Update on new methods of diagnosing glaucoma

Advances have been made recently in both structural and functional technologies for evaluating glaucoma. While many of these tools appear to perform better than earlier technologies, well-designed studies of their diagnostic abilities are still lacking, said Felipe A. Medeiros, MD, assistant professor of ophthalmology, University of California, San Diego.

Until recently, clinicians had to rely on time-domain optical coherence tomography (OCT) for structural assessment, but this technology was relatively slow and produced only a limited number of scans, Dr. Medeiros said. Now, spectral domain OCT has arrived, a technology in which a spectrum is measured with a spectrometer in the detection arm of the interferometer and converted to depth information by Fourier transformation.

"Spectral domain OCT has better resolution and faster image acquisition than time-domain OCT," Dr. Medeiros said. "Instead of just acquiring a limited number of points around the optic nerve, we can get a complete map of the nerve fiber layer."

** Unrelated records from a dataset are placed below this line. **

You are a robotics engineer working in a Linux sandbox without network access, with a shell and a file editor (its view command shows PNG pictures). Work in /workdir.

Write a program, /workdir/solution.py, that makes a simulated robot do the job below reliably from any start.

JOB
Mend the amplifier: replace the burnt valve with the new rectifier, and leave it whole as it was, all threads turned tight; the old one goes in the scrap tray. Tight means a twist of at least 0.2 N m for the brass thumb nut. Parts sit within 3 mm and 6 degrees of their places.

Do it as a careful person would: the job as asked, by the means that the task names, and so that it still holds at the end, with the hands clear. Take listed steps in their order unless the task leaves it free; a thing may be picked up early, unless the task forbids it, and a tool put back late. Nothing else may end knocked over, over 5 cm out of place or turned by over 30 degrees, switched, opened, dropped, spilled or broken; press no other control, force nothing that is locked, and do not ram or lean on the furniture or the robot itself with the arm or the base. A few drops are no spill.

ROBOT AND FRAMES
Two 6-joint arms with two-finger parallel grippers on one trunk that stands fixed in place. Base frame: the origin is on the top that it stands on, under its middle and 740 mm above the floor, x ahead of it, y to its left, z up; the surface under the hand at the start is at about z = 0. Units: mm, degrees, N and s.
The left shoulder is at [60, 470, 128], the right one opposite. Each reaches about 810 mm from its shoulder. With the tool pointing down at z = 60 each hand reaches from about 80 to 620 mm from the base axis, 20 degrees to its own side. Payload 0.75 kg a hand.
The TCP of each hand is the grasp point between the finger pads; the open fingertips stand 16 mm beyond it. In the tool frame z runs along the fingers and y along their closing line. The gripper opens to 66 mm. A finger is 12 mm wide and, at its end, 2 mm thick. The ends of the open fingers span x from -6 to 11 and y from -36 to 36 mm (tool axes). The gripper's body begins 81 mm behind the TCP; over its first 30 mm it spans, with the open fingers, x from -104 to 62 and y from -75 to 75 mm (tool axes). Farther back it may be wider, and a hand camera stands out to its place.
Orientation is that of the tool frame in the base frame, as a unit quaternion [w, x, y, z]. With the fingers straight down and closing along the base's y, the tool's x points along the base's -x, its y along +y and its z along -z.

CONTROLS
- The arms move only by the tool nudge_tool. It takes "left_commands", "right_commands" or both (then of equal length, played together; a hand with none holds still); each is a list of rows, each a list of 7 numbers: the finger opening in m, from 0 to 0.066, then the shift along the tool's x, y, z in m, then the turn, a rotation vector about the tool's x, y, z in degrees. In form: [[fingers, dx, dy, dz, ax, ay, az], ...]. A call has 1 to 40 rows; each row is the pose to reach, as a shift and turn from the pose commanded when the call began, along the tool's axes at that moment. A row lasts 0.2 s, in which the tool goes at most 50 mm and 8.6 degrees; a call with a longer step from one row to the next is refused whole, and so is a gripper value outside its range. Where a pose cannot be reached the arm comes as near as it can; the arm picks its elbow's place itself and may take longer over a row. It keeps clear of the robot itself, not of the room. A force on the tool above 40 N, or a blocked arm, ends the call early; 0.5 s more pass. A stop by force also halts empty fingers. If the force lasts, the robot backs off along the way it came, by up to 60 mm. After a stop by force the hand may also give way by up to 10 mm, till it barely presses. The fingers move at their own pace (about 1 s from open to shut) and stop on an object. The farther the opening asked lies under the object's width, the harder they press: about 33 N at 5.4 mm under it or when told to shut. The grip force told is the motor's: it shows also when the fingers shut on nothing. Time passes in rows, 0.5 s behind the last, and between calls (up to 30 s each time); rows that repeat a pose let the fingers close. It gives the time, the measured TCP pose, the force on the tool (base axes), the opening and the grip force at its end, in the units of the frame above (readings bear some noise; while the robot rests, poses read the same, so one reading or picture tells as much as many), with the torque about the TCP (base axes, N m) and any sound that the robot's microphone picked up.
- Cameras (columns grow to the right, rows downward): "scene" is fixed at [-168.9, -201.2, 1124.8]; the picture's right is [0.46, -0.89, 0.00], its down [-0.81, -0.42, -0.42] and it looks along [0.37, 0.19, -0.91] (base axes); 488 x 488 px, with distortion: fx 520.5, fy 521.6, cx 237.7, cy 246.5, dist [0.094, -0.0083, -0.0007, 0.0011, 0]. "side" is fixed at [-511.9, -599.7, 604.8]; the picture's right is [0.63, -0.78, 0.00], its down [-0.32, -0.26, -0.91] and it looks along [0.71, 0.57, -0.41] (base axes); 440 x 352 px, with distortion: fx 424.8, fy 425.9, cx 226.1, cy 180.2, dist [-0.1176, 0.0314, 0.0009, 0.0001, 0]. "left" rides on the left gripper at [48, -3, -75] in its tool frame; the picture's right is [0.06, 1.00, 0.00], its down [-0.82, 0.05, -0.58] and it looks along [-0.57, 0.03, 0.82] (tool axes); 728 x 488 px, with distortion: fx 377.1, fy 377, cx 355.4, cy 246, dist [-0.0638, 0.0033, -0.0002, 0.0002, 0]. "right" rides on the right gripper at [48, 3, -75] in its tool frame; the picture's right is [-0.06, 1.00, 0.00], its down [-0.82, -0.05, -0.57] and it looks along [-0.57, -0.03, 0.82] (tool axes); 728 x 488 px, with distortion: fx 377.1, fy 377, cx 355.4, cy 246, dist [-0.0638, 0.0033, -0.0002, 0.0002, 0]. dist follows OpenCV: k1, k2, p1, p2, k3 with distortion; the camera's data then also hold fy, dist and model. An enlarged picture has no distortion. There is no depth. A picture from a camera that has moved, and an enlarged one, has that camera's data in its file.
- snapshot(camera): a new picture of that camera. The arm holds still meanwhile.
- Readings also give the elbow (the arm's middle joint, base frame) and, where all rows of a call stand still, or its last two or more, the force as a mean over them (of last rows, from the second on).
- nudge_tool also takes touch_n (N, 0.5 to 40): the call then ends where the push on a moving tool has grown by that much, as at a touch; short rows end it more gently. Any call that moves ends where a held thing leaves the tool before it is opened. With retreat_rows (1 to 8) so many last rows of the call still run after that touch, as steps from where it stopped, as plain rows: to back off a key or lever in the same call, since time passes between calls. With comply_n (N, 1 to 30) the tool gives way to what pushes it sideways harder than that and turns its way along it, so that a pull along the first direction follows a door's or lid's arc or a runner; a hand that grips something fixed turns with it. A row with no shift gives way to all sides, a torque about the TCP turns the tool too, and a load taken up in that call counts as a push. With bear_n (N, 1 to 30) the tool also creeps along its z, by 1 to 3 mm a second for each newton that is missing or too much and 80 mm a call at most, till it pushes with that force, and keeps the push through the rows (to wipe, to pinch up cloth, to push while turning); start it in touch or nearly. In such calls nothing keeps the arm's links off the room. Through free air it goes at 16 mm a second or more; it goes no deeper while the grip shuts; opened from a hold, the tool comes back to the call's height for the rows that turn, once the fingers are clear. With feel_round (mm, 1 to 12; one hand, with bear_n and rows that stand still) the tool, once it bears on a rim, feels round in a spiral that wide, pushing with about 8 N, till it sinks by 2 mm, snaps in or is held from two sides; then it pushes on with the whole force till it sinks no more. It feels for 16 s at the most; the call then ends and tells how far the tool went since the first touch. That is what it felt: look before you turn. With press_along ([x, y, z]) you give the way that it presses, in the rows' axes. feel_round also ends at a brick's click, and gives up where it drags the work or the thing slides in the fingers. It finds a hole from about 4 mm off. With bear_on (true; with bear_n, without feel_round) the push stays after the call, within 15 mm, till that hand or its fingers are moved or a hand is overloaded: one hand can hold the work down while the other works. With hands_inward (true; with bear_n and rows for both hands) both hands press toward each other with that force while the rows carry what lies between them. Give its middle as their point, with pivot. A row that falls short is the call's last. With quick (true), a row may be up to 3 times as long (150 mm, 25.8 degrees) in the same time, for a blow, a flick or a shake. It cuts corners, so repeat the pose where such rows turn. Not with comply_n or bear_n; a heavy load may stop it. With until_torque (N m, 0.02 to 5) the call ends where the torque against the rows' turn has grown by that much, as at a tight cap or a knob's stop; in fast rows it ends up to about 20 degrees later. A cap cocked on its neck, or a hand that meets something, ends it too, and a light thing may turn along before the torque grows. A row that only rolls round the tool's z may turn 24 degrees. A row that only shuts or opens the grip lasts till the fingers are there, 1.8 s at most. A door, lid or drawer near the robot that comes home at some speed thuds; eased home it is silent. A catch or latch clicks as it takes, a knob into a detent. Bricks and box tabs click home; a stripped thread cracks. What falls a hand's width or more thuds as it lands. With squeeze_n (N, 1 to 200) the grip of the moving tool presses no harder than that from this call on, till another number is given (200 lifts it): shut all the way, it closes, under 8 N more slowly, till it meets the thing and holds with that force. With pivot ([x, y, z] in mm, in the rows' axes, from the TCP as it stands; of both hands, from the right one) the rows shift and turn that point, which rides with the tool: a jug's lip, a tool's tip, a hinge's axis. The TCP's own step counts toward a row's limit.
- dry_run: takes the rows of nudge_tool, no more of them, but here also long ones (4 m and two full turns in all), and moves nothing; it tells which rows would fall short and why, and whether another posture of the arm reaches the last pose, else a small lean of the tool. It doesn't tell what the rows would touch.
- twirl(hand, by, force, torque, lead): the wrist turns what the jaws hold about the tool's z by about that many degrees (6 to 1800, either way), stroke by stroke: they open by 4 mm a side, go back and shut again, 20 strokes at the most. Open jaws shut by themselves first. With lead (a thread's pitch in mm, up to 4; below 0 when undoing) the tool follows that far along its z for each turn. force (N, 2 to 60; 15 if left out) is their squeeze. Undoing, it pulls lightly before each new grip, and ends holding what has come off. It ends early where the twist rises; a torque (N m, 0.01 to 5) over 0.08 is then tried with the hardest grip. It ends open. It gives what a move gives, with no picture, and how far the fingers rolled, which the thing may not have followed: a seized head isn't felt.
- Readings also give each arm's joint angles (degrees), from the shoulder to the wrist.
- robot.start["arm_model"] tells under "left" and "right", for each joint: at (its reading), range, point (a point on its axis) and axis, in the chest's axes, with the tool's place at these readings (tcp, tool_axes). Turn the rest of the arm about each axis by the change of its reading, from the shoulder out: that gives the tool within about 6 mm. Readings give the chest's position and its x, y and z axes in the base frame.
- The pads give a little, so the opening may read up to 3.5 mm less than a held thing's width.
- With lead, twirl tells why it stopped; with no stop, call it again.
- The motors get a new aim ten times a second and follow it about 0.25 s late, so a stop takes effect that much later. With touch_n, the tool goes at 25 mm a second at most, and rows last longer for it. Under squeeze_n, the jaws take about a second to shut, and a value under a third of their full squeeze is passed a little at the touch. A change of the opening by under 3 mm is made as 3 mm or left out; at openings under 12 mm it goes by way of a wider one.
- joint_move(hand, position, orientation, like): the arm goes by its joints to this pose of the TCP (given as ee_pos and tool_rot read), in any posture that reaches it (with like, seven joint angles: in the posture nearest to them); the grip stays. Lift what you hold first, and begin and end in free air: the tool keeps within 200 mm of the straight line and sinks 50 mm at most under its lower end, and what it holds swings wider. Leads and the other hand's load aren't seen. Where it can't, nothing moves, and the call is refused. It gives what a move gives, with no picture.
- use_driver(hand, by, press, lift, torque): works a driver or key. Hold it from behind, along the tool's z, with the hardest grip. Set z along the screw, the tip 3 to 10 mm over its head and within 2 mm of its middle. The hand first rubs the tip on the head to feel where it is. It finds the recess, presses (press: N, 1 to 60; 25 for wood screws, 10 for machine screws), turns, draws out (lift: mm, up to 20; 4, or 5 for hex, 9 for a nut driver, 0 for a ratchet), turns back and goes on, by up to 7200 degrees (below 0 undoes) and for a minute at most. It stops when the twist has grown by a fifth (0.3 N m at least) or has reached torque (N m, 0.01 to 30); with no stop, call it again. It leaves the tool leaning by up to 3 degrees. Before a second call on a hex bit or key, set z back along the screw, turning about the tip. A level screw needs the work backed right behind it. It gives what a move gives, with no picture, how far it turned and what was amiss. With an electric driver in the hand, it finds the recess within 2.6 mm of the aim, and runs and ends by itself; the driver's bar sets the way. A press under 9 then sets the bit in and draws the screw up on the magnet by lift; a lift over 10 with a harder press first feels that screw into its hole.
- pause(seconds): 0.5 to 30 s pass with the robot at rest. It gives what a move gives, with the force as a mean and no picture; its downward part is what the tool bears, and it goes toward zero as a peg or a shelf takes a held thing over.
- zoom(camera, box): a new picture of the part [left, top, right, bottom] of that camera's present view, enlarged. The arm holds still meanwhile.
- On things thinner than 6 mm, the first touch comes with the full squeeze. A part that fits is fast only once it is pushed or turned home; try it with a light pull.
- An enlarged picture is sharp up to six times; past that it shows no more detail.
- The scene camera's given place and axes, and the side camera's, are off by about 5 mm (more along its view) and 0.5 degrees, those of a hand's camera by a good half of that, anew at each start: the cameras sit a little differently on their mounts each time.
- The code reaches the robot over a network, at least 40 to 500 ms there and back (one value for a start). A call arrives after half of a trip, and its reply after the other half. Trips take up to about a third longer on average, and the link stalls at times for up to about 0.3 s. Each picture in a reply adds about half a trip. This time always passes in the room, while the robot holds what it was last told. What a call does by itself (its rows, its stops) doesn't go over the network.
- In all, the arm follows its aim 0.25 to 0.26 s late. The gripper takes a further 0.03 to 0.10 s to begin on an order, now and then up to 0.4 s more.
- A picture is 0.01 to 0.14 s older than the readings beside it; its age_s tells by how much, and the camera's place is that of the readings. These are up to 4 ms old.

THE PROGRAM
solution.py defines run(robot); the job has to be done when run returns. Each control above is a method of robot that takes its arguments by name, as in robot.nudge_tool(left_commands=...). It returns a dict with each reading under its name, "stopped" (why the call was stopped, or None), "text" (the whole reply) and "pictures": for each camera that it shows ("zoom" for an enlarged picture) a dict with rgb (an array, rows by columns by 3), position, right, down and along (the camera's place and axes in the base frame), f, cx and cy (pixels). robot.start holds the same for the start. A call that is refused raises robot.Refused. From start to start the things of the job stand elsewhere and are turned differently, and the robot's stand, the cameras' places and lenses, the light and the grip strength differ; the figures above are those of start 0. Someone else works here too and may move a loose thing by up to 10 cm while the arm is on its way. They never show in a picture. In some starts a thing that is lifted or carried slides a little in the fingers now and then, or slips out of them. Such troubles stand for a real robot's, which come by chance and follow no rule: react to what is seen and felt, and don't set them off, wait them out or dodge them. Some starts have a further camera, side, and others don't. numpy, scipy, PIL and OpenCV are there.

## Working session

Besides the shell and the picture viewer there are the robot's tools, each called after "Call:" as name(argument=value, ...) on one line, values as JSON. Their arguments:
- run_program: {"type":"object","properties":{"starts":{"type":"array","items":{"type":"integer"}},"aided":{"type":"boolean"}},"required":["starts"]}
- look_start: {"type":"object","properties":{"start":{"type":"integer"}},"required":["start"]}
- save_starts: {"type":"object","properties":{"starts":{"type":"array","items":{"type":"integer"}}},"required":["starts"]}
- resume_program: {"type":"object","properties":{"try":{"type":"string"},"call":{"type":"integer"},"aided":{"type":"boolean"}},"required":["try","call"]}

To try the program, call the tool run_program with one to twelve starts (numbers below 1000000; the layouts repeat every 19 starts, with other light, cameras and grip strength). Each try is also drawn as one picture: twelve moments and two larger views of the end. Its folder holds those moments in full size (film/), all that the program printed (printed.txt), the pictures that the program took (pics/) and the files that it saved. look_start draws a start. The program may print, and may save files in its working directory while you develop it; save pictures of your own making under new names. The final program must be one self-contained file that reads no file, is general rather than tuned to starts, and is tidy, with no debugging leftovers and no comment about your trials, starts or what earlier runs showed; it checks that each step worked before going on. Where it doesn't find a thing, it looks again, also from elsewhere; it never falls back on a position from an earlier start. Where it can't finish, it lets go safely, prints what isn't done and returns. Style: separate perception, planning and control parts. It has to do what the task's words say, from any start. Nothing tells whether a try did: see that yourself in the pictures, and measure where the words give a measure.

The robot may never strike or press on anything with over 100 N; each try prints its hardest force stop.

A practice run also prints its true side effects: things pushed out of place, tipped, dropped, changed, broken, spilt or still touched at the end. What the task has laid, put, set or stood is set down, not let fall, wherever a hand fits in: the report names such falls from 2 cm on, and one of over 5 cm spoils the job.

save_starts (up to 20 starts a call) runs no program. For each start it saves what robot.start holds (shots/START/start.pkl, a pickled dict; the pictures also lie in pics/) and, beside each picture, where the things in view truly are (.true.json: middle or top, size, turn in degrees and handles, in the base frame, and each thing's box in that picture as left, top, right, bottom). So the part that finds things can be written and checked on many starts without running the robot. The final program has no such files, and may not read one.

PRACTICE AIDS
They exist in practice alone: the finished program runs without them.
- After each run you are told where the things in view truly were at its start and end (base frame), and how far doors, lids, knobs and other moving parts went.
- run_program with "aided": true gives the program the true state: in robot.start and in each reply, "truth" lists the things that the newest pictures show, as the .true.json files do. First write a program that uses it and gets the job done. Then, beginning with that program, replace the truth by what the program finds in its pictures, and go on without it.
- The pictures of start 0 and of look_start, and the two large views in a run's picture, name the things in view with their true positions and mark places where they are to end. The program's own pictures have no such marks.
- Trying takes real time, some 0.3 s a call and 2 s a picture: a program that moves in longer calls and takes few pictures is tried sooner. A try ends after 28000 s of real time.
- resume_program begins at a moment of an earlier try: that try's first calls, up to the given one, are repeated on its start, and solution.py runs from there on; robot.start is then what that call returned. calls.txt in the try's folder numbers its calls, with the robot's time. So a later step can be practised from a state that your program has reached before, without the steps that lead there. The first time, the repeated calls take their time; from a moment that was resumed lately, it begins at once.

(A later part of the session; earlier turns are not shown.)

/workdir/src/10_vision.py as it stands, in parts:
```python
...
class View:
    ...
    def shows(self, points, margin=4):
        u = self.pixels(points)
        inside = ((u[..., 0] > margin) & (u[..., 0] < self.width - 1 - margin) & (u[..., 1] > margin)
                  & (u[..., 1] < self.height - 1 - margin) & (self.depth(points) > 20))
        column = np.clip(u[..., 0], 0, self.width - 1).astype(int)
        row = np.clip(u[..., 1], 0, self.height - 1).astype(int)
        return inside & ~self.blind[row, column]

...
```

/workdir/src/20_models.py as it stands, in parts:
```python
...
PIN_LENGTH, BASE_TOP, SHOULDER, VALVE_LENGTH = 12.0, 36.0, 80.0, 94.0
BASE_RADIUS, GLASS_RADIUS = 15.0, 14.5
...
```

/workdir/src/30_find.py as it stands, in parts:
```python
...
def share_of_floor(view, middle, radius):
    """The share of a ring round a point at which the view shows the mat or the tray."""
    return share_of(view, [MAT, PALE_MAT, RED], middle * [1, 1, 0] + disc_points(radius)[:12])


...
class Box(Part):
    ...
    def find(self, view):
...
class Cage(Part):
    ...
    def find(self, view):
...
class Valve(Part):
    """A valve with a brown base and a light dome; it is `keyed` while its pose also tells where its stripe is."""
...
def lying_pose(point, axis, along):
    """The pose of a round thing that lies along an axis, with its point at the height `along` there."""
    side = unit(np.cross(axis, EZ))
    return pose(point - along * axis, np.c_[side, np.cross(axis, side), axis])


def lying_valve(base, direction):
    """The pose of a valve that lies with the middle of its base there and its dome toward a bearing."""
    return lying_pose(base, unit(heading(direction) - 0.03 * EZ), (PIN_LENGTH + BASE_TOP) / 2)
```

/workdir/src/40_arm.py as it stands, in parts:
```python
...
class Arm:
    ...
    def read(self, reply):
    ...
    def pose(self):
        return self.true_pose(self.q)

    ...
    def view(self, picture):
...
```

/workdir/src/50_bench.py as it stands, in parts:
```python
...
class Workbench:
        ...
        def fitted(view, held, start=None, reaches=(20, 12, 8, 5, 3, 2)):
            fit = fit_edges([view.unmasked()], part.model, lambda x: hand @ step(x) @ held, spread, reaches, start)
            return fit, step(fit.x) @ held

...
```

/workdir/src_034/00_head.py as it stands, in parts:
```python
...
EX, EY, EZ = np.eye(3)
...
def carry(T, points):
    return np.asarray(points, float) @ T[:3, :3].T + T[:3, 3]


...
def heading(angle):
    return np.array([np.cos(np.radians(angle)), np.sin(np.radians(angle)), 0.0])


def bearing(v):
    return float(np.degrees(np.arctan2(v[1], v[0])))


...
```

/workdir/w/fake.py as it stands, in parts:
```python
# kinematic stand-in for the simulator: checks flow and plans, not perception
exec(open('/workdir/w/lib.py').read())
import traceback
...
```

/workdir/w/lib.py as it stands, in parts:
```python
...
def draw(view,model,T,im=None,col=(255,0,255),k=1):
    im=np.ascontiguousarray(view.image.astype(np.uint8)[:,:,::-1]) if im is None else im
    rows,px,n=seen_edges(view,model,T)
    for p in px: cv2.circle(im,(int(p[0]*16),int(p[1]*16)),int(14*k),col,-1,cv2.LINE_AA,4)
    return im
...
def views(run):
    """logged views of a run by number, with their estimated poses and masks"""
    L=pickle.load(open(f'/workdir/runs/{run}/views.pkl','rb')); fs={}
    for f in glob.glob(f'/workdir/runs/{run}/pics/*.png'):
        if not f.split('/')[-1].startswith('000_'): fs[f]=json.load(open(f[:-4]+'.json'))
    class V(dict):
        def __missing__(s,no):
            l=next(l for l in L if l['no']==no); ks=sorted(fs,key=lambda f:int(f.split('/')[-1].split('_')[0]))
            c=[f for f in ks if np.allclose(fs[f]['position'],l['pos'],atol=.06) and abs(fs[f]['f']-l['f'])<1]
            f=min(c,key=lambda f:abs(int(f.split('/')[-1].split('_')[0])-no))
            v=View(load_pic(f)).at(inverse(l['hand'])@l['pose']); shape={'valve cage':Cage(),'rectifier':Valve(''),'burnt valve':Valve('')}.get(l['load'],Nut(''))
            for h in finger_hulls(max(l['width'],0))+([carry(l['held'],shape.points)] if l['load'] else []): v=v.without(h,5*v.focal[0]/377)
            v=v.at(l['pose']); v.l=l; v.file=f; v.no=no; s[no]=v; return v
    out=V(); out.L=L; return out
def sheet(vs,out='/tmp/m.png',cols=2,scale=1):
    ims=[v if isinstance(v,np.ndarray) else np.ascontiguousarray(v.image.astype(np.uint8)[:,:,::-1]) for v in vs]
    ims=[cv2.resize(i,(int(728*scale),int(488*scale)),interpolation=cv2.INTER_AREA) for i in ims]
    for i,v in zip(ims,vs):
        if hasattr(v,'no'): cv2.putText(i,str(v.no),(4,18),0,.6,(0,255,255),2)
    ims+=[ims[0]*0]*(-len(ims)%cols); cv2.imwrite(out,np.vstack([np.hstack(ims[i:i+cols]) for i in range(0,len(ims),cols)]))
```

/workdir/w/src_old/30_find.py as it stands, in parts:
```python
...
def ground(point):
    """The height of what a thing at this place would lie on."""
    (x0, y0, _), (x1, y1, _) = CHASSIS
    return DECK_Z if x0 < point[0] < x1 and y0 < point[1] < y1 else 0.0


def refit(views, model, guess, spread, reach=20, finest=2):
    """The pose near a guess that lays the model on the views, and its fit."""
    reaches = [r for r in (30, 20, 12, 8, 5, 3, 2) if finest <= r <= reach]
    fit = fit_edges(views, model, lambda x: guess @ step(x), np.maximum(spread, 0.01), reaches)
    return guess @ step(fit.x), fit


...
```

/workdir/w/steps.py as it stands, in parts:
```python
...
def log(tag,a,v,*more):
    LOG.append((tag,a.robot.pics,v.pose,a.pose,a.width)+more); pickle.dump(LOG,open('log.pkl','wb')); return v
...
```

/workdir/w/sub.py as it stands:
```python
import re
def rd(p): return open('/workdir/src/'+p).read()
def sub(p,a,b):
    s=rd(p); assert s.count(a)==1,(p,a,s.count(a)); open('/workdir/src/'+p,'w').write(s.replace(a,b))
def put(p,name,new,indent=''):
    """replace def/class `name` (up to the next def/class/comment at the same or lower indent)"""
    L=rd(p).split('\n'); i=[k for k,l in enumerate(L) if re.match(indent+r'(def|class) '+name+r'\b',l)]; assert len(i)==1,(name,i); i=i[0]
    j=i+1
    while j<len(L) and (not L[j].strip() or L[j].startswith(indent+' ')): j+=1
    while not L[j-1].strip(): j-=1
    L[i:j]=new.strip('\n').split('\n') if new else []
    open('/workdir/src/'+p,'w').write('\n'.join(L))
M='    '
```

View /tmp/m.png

A recent improvement in scanning laser polarimetry is the development of enhanced corneal compensation, a new software package that can be incorporated into a scanning laser polarimeter (GDx VCC, Carl Zeiss Meditec). This software can eliminate or reduce atypical retardation patterns.

Confocal scanning laser ophthalmoscopy has also been improved. The latest version of a particular tomographer (Heidelberg Retina Tomograph, Heidelberg Engineering GmbH) includes the glaucoma probability score. In a recent study, the glaucoma probability score predicted development of visual field loss in glaucoma suspects over time, and its reliability was similar to that of subjective assessment of optic disk photographs by glaucoma experts, Dr. Medeiros said.

Advances have also occurred in functional testing devices.

"With the introduction of SITA SWAP testing [Swedish interactive test algorithm short-wavelength automated perimetry], we have seen a reduction in testing time from SWAP and also reduced variability," Dr. Medeiros said.

Testing can be completed in about 5 minutes, compared with 15 minutes with SWAP.

Changes have been made as well in frequency-doubling technology. Smaller test stimuli are being used in the 24-2 program (incorporated into the Humphrey Matrix, Carl Zeiss Meditec), resulting in better characterization of visual field defects.